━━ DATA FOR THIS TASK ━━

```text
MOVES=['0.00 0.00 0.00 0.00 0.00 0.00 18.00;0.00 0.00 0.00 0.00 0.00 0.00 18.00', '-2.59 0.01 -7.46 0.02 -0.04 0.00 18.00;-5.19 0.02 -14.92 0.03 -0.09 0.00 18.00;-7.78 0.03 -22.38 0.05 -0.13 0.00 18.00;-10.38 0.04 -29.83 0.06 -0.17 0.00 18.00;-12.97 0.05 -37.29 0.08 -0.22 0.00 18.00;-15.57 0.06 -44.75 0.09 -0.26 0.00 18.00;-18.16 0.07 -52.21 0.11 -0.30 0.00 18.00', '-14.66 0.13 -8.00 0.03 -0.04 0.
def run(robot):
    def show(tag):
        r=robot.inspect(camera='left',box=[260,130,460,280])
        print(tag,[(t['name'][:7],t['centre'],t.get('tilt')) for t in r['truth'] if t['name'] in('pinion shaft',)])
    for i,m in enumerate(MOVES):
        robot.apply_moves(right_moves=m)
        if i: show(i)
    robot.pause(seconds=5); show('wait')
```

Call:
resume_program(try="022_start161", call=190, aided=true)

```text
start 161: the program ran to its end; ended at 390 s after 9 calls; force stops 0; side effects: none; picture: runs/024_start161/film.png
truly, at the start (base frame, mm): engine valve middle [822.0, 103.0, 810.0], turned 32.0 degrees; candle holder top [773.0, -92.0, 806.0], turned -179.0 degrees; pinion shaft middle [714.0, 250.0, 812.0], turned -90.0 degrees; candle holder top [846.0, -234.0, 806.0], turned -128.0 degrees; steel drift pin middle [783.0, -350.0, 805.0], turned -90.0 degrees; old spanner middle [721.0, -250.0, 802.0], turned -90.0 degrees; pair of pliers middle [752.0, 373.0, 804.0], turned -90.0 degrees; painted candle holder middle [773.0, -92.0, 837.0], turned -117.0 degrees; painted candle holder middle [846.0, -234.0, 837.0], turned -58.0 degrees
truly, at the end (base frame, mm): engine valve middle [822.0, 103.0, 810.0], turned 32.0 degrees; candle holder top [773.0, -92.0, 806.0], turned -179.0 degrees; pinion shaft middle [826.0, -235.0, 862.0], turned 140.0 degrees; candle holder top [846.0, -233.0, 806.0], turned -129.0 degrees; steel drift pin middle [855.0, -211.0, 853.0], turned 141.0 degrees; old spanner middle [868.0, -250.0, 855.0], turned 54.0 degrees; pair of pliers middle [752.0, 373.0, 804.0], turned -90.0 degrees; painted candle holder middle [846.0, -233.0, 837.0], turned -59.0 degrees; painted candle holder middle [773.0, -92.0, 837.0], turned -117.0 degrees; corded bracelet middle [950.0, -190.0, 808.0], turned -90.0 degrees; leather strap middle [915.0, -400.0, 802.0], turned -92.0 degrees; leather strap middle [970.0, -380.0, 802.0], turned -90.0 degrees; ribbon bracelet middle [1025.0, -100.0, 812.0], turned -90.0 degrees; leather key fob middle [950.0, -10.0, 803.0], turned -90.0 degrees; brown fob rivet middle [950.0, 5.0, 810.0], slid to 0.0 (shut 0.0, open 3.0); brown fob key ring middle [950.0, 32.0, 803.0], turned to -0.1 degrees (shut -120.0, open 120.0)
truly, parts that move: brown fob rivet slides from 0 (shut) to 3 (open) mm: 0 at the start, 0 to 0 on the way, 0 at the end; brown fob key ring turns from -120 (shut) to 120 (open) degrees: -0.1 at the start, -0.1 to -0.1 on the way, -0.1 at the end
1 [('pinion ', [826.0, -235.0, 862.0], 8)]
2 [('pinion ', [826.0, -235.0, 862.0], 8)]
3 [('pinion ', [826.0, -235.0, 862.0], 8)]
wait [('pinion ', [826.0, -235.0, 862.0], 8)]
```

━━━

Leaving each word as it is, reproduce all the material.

```text
MOVES=['0.00 0.00 0.00 0.00 0.00 0.00 18.00;0.00 0.00 0.00 0.00 0.00 0.00 18.00', '-2.59 0.01 -7.46 0.02 -0.04 0.00 18.00;-5.19 0.02 -14.92 0.03 -0.09 0.00 18.00;-7.78 0.03 -22.38 0.05 -0.13 0.00 18.00;-10.38 0.04 -29.83 0.06 -0.17 0.00 18.00;-12.97 0.05 -37.29 0.08 -0.22 0.00 18.00;-15.57 0.06 -44.75 0.09 -0.26 0.00 18.00;-18.16 0.07 -52.21 0.11 -0.30 0.00 18.00', '-14.66 0.13 -8.00 0.03 -0.04 0.
def run(robot):
    def show(tag):
        r=robot.inspect(camera='left',box=[260,130,460,280])
        print(tag,[(t['name'][:7],t['centre'],t.get('tilt')) for t in r['truth'] if t['name'] in('pinion shaft',)])
    for i,m in enumerate(MOVES):
        robot.apply_moves(right_moves=m)
        if i: show(i)
    robot.pause(seconds=5); show('wait')
```

Call:
resume_program(try="022_start161", call=190, aided=true)

```text
start 161: the program ran to its end; ended at 390 s after 9 calls; force stops 0; side effects: none; picture: runs/024_start161/film.png
truly, at the start (base frame, mm): engine valve middle [822.0, 103.0, 810.0], turned 32.0 degrees; candle holder top [773.0, -92.0, 806.0], turned -179.0 degrees; pinion shaft middle [714.0, 250.0, 812.0], turned -90.0 degrees; candle holder top [846.0, -234.0, 806.0], turned -128.0 degrees; steel drift pin middle [783.0, -350.0, 805.0], turned -90.0 degrees; old spanner middle [721.0, -250.0, 802.0], turned -90.0 degrees; pair of pliers middle [752.0, 373.0, 804.0], turned -90.0 degrees; painted candle holder middle [773.0, -92.0, 837.0], turned -117.0 degrees; painted candle holder middle [846.0, -234.0, 837.0], turned -58.0 degrees
truly, at the end (base frame, mm): engine valve middle [822.0, 103.0, 810.0], turned 32.0 degrees; candle holder top [773.0, -92.0, 806.0], turned -179.0 degrees; pinion shaft middle [826.0, -235.0, 862.0], turned 140.0 degrees; candle holder top [846.0, -233.0, 806.0], turned -129.0 degrees; steel drift pin middle [855.0, -211.0, 853.0], turned 141.0 degrees; old spanner middle [868.0, -250.0, 855.0], turned 54.0 degrees; pair of pliers middle [752.0, 373.0, 804.0], turned -90.0 degrees; painted candle holder middle [846.0, -233.0, 837.0], turned -59.0 degrees; painted candle holder middle [773.0, -92.0, 837.0], turned -117.0 degrees; corded bracelet middle [950.0, -190.0, 808.0], turned -90.0 degrees; leather strap middle [915.0, -400.0, 802.0], turned -92.0 degrees; leather strap middle [970.0, -380.0, 802.0], turned -90.0 degrees; ribbon bracelet middle [1025.0, -100.0, 812.0], turned -90.0 degrees; leather key fob middle [950.0, -10.0, 803.0], turned -90.0 degrees; brown fob rivet middle [950.0, 5.0, 810.0], slid to 0.0 (shut 0.0, open 3.0); brown fob key ring middle [950.0, 32.0, 803.0], turned to -0.1 degrees (shut -120.0, open 120.0)
truly, parts that move: brown fob rivet slides from 0 (shut) to 3 (open) mm: 0 at the start, 0 to 0 on the way, 0 at the end; brown fob key ring turns from -120 (shut) to 120 (open) degrees: -0.1 at the start, -0.1 to -0.1 on the way, -0.1 at the end
1 [('pinion ', [826.0, -235.0, 862.0], 8)]
2 [('pinion ', [826.0, -235.0, 862.0], 8)]
3 [('pinion ', [826.0, -235.0, 862.0], 8)]
wait [('pinion ', [826.0, -235.0, 862.0], 8)]
```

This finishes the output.